Let Me Lie(80)
‘Just a moment.’
Throughout our brief exchange he has been walking towards me, and now he’s on the bottom step, the middle, the top …
‘Thank you.’
It isn’t that he forces his way into the house, more that I can’t think of a way to refuse him. Blood sings in my ears, and the tightness in my chest makes my breath come fast and shallow. I feel like I’m drowning.
Rita pushes past me and onto the drive, where she squats for a pee, then sniffs at the marks left by unseen cats. I call her. The lure of the cat is stronger, and selective deafness takes hold.
‘Rita – get here now!’
‘Through here?’ Murray’s on his way into the kitchen before I can stop him. There is no way he won’t see Mum. The back wall of the kitchen is an almost unbroken sheet of glass.
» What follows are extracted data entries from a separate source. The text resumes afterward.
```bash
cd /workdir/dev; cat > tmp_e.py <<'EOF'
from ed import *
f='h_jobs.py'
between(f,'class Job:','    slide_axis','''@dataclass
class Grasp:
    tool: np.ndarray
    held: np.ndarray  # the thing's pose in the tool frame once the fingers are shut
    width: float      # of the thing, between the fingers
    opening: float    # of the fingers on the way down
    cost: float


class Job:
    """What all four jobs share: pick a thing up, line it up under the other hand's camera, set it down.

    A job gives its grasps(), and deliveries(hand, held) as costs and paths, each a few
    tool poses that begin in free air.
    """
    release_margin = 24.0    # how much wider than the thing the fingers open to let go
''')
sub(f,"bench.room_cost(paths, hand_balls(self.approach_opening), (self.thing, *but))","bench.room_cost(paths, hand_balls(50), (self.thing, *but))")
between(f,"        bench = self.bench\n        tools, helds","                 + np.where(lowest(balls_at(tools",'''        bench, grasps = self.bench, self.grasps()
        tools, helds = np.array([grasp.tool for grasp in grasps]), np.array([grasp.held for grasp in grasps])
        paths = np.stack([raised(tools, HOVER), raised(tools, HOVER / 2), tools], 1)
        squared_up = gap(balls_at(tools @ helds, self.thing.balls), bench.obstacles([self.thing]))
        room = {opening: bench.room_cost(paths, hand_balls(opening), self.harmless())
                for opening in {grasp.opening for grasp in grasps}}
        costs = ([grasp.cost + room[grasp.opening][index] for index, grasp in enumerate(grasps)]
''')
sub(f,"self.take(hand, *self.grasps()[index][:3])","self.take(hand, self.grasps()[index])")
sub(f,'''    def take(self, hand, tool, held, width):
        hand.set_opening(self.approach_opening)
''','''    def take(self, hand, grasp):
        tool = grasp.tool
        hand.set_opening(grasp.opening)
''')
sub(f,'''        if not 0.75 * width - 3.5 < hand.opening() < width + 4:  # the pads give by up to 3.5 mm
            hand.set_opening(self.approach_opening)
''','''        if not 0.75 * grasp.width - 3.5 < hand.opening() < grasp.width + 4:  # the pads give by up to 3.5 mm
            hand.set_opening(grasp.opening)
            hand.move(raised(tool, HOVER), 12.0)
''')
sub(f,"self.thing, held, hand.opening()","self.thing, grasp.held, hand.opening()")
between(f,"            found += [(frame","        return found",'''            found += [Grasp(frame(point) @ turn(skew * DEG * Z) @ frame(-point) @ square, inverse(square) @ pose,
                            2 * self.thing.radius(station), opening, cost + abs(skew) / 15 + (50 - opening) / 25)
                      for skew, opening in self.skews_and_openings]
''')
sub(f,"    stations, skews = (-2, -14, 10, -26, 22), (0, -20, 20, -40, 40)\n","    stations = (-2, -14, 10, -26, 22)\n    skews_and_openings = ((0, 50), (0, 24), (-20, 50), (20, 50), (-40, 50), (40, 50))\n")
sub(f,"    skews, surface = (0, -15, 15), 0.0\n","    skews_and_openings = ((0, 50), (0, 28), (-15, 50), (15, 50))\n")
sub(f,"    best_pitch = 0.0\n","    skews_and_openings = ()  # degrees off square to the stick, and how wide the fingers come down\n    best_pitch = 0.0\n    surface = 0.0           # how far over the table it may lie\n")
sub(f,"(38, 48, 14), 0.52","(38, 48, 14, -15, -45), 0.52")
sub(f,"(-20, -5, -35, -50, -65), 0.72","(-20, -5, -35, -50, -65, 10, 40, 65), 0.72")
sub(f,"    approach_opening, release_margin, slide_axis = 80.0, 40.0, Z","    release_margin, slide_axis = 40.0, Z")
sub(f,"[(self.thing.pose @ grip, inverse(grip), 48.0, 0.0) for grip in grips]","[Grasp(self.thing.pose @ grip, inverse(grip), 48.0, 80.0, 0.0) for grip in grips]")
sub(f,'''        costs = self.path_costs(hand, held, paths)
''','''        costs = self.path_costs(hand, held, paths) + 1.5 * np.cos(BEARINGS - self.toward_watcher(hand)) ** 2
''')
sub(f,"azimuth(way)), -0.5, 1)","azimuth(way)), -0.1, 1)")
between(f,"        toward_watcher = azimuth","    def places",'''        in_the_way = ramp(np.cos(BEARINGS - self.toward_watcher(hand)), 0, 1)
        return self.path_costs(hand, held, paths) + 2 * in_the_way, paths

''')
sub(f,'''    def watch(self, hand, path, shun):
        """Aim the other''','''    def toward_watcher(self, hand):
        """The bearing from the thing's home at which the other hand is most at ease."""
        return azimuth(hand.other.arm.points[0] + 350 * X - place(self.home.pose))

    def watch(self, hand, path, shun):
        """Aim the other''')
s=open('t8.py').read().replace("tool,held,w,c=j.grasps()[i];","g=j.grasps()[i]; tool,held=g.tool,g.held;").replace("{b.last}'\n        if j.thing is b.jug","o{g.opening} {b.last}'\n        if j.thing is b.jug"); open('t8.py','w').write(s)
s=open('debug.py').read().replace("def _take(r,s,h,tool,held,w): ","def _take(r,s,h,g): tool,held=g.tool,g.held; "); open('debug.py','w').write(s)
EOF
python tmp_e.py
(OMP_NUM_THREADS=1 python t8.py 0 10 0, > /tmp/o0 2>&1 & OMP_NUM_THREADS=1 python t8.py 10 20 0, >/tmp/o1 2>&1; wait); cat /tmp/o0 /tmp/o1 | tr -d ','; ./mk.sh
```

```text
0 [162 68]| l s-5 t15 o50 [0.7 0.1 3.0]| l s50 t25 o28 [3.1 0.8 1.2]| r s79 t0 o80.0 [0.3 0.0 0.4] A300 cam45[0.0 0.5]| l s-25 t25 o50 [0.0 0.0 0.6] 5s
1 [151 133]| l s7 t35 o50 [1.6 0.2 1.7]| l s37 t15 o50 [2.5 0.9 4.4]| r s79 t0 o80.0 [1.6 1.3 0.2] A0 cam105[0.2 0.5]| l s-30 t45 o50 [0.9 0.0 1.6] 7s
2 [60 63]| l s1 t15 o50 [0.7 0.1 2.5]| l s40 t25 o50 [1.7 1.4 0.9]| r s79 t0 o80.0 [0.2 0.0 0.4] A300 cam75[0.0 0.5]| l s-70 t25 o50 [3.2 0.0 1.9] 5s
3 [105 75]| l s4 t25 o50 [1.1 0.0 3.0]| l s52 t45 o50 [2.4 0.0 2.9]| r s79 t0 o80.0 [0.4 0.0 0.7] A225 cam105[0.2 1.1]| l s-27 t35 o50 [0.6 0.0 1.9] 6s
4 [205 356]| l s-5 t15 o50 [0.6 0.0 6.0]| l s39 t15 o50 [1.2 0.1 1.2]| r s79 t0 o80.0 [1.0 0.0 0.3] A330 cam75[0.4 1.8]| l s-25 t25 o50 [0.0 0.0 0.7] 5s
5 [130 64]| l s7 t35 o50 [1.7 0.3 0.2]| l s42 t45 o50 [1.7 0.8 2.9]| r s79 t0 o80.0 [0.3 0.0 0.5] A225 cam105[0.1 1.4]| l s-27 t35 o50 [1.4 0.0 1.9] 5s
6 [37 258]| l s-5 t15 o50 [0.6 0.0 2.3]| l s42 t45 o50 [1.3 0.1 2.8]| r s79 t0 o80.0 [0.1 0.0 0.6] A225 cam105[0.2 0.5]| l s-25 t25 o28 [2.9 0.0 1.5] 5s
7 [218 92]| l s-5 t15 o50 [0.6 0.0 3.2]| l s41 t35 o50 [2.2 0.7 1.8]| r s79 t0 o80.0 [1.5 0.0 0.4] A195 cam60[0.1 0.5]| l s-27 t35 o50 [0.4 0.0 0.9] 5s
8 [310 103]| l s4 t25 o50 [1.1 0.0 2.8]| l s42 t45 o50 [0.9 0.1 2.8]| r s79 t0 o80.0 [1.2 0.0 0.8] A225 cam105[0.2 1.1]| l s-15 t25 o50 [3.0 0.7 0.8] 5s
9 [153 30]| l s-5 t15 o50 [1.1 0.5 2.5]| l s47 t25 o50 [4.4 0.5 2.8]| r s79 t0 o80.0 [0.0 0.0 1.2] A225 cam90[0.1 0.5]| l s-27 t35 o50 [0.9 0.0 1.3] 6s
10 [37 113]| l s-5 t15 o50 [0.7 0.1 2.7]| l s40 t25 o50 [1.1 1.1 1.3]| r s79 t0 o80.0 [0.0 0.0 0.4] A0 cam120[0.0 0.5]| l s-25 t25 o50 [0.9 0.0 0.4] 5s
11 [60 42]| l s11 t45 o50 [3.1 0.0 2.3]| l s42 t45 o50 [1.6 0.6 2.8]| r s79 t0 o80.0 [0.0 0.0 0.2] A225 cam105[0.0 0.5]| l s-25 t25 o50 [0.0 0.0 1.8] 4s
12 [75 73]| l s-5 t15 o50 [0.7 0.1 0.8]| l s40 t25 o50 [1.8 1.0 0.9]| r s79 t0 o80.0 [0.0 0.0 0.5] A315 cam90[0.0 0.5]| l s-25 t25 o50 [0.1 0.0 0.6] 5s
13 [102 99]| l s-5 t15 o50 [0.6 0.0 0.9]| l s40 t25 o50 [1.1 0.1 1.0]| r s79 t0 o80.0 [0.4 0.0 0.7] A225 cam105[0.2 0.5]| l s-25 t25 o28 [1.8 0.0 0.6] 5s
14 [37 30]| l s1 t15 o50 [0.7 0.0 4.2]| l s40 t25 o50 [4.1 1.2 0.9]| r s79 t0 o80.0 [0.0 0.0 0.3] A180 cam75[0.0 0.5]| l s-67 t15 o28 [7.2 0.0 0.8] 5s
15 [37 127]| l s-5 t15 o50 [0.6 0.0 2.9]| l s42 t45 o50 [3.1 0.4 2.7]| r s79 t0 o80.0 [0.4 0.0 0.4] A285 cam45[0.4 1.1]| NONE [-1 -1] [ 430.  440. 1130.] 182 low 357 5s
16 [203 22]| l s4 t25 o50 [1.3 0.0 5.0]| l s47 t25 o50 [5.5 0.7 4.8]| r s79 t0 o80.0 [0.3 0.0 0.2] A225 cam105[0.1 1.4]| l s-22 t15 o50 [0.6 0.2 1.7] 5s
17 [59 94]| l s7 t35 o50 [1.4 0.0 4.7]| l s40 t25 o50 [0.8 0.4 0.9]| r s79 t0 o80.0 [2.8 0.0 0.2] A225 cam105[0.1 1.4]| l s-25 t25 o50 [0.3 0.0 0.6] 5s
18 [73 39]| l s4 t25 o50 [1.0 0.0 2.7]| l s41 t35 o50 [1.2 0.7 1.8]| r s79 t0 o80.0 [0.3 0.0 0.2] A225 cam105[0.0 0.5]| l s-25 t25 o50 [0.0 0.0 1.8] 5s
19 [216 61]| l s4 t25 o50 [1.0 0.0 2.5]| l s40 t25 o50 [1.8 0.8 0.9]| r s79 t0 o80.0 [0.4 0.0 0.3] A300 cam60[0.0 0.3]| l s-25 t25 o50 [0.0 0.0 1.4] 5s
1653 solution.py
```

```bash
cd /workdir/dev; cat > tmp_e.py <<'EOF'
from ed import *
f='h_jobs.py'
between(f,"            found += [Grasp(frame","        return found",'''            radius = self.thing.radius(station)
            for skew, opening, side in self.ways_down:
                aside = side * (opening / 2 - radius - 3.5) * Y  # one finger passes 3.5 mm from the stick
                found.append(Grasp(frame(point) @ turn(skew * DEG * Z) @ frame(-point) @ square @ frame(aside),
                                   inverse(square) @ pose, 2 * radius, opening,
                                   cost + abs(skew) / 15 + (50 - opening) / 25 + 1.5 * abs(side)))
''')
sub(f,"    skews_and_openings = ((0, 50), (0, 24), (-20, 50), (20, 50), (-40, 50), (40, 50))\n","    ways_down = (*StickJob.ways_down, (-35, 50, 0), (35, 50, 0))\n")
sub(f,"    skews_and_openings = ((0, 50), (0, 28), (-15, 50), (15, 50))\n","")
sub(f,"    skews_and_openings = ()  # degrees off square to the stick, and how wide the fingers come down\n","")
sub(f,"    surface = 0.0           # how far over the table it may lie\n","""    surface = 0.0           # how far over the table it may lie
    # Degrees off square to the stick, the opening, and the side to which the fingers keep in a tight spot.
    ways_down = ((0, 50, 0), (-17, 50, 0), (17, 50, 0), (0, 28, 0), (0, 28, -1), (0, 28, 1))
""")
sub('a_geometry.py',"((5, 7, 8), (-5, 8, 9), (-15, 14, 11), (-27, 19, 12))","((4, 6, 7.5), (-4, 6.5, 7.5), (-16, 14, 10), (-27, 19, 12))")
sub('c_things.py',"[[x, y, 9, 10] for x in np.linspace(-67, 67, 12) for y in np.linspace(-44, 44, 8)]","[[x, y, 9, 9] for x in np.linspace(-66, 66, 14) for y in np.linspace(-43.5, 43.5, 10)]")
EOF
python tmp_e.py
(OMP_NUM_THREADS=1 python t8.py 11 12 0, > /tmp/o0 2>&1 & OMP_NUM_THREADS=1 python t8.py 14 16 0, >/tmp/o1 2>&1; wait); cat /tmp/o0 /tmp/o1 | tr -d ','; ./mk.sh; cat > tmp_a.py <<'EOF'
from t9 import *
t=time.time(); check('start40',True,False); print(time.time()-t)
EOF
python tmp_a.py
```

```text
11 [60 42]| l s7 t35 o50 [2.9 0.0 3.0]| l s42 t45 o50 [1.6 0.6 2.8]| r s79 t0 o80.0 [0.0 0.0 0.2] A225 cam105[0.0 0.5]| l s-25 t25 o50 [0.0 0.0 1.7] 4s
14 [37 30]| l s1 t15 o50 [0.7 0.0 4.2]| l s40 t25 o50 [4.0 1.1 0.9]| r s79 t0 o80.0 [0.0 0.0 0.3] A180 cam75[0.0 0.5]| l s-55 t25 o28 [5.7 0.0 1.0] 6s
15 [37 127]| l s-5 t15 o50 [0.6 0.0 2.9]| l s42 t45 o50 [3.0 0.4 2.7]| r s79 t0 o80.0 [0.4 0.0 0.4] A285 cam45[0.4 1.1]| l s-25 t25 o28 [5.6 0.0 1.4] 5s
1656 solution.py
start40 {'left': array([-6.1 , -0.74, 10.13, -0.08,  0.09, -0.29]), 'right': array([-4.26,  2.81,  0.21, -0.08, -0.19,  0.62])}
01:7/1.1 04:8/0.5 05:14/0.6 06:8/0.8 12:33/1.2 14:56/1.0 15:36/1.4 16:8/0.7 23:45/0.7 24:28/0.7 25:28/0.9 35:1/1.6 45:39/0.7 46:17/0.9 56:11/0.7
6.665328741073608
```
‘Rita!’ There are cars in the road – I can’t leave her. ‘Rita!’ Finally she lifts her head and looks at me. And then, after a pause long enough to make it clear that the decision to come inside is hers, she trots back into the house. I push the door hard, leaving it to slam on its own while I run after Murray Mackenzie. I hear a sharp sound – an exclamation.
Not now. Not like this. I wonder if he will arrest her himself, or whether he will wait here for uniformed officers to arrive. I wonder if he’ll let me say goodbye. If he’ll take me, too.
‘You have been busy.’
I move to stand next to him. Our neat pile of leaves and prunings is the only evidence that anyone has been in the garden. A finch flies across the patio to the fence, where Mum has replenished the bird feeder. It hangs upside down, pecking at the ball of peanut butter and seeds. Aside from the birds, the garden is empty.
Murray walks away from the window. He leans against the breakfast bar and I keep my gaze steadily on him, not daring to glance again at the garden. This man is too perceptive. Too shrewd.
‘What was it you wanted to speak to me about?’
‘I wondered how many mobile phones you had.’
The question takes me off guard. ‘Um … just the one.’ I slip my iPhone out of my back pocket and hold it up in evidence.
‘No others?’
‘No. I had a second phone for work, but I handed that back when I went on maternity leave.’
‘Do you remember what the brand was?’
‘Nokia, I think. What’s all this about?’
His smile is polite but guarded. ‘Just tying up some loose ends from the investigation into your parents’ deaths.’
I go to the sink and start washing my hands, scrubbing at the dirt under my fingernails. ‘I told you I’d changed my mind. I don’t think they were murdered. I told you to drop it.’
‘Yet you were so adamant …’
The tap runs hotter, burning my fingers until I can hardly bear to hold them under the water. ‘I wasn’t thinking straight.’ I scrub harder. ‘I’ve just had a baby.’ I add using my daughter as an excuse to my mental list of things to feel guilty about.
There’s a noise from outside. Something falling over. A rake; a spade; the wheelbarrow. I turn around, leaving the tap running. Murray isn’t looking outside. He’s looking at me.
‘Is your partner at home?’
‘He’s at work. It’s just me.’
‘I wonder …’ Murray breaks off. His face softens, losing the sharpness that makes me so uneasy. ‘I wonder if there’s anything you want to talk about.’
The pause stretches interminably.
My voice is a whisper. ‘No. Nothing.’
He gives a brief nod, and if I didn’t know he was a police officer, I might have thought that he looked rather sorry for me. Just disappointed, perhaps, not to have found what he was looking for.
‘I’ll be in touch.’
I walk him to the door, standing with one hand on Rita’s collar while he crosses the road and gets into an immaculately polished Volvo. I watch him drive away.
Rita pulls away, complaining, and I realise I’m shaking, holding her collar too tight for comfort. I drop to my knees and give her a fuss.
Mum’s waiting in the kitchen, her face ashen. ‘Who was that?’
‘The police.’ Articulating it makes it even more frightening, even more real.
‘What did he want?’ Her voice is as high-pitched as mine, her face as drawn.
‘He knows.’
FORTY-SEVEN
MURRAY
Nish was still talking to Sarah when Murray returned home.
‘That didn’t take long.’
‘She wasn’t exactly hospitable.’ Murray was trying to pinpoint exactly what had been wrong with the scene at Oak View. Anna had been jumpy, certainly, but there had been something else.
‘Did you ask her outright?’
Murray shook his head. ‘At this stage, we don’t know whether she’s only recently found out her parents are alive, or if she’s known from the start. If she’s guilty of conspiracy, she needs to be interviewed under caution by a warranted officer, not questioned in her kitchen by a has-been.’
Nish stood up. ‘Much as I’d like to stay, Gill will be sending out a search party if I don’t get back soon – we’re supposed to be going out later. Let me know if you turn anything up, won’t you?’